As noted herein, the defendant specifically alleged in his motion to modify that there had been a substantial change in circumstances in that the financial circumstances of the parties had changed. He then stated, as he did in his 2017 motion to modify, that the parties share physical custody of the minor child, He did not allege that there had been a change in custody or that any change in the parenting plan constituted a substantial change in circumstances.
II
[7] The defendant also claims that the court abused its discretion in ordering him to pay to the plaintiff $10,000 for attorney’s fees to defend against this appeal. We disagree.
The following additional procedural history is relevant to our consideration of this claim. In the plaintiff’s motion for attorney’s fees to defend against this appeal, she alleged, inter alia, that, based on the parties’ respective financial affidavits, the "defendant is in a significantly more enhanced financial position to pay attorney’s fees to pursue the appeal." At the November 23, 2662022 hearing, the court granted the plaintiff’s motion and ordered the defendant to pay the plaintiff $10,000 to defend against this appeal, reasoning that the defendant "has substantial liquid assets that the plaintiff does not."
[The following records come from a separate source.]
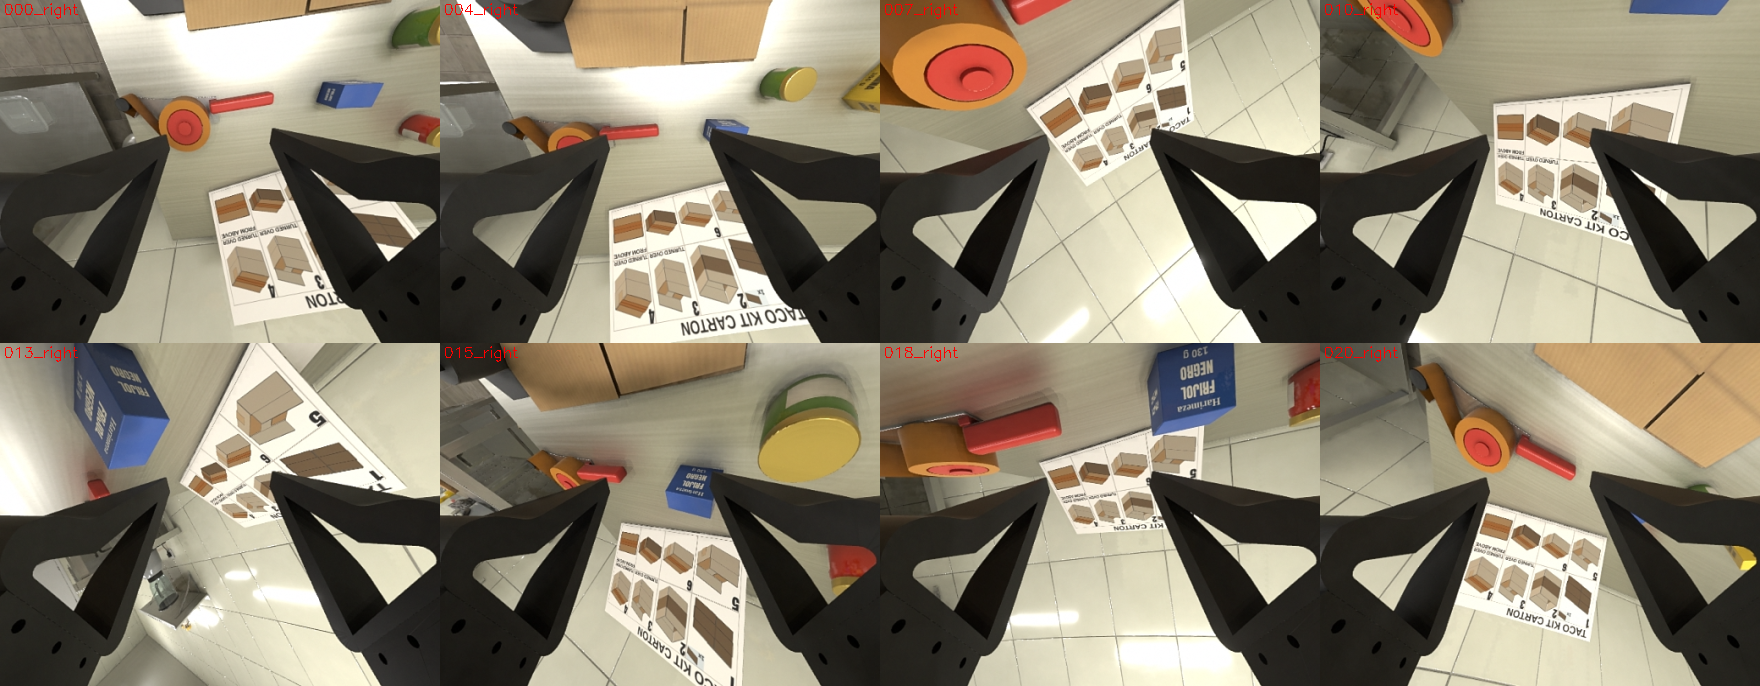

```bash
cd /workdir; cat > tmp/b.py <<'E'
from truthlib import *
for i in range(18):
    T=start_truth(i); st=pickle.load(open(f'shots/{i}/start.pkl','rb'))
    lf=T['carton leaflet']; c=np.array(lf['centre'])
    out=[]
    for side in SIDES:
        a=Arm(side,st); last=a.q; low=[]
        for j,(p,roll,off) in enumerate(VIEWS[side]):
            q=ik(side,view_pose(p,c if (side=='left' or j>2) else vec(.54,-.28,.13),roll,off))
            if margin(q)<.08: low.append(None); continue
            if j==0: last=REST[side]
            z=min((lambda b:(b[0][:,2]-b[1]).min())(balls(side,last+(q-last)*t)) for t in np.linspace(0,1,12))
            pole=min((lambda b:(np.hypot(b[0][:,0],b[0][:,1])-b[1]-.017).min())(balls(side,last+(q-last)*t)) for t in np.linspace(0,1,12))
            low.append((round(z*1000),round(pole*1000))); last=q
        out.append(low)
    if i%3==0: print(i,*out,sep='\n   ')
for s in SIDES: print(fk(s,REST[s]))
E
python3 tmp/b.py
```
[8–11] General Statutes § 46b-62 (a) supports an award of attorney’s fees if, inter alia, the prospective recipient of a fee award lacks ample liquid assets to cover the cost of his or her own legal expenses. Leonova v. Leonov, 201 Conn. App. 285, 329, 242 A.3d 713 (2020), cert, denied, 336 Conn. 906, 244 A.3d 146 (2021). "A determination of what constitutes ample liquid funds … requires … an examination of the total assets of the parties at the time the award is made." (Internal quotation marks omitted.) Olson v. Mohammadu, 169 Conn. App. 243, 265, 149 A.3d 198, cert. denied, 324 Conn. 903, 151 A.3d 1289 (2016). "A trial court is not limited to awarding fees for proceedings at the trial level. Connecticut courts have permitted postjudgment awards of attorney’s fees to defend an appeal." Leonova v. Leonov, supra, at 327, 242 A.3d 713. ‘Whether to allow counsel fees, [under § 46b-62 (a)], and if so in what amount, calls for the exercise of judicial discretion. … An abuse of discretion in granting counsel fees will be found only if [an appellate court] determines that the trial court could not reasonably have concluded as it did." (Internal quotation marks omitted.) Id.
Here, the court based its award of attorney’s fees on its determination that the defendant had substantial liquid assets that the plaintiff did not have. That determination is supported by the parties’ financial affidavits, which reflect that the plaintiff had only $500 in a checking account and no other liquid assets, whereas the defendant had $160,000 in checking accounts. We therefore conclude that the court did not abuse its discretion in awarding $10,000 to the plaintiff to defend against this appeal.
The judgment is affirmed.
In this opinion the other judges concurred.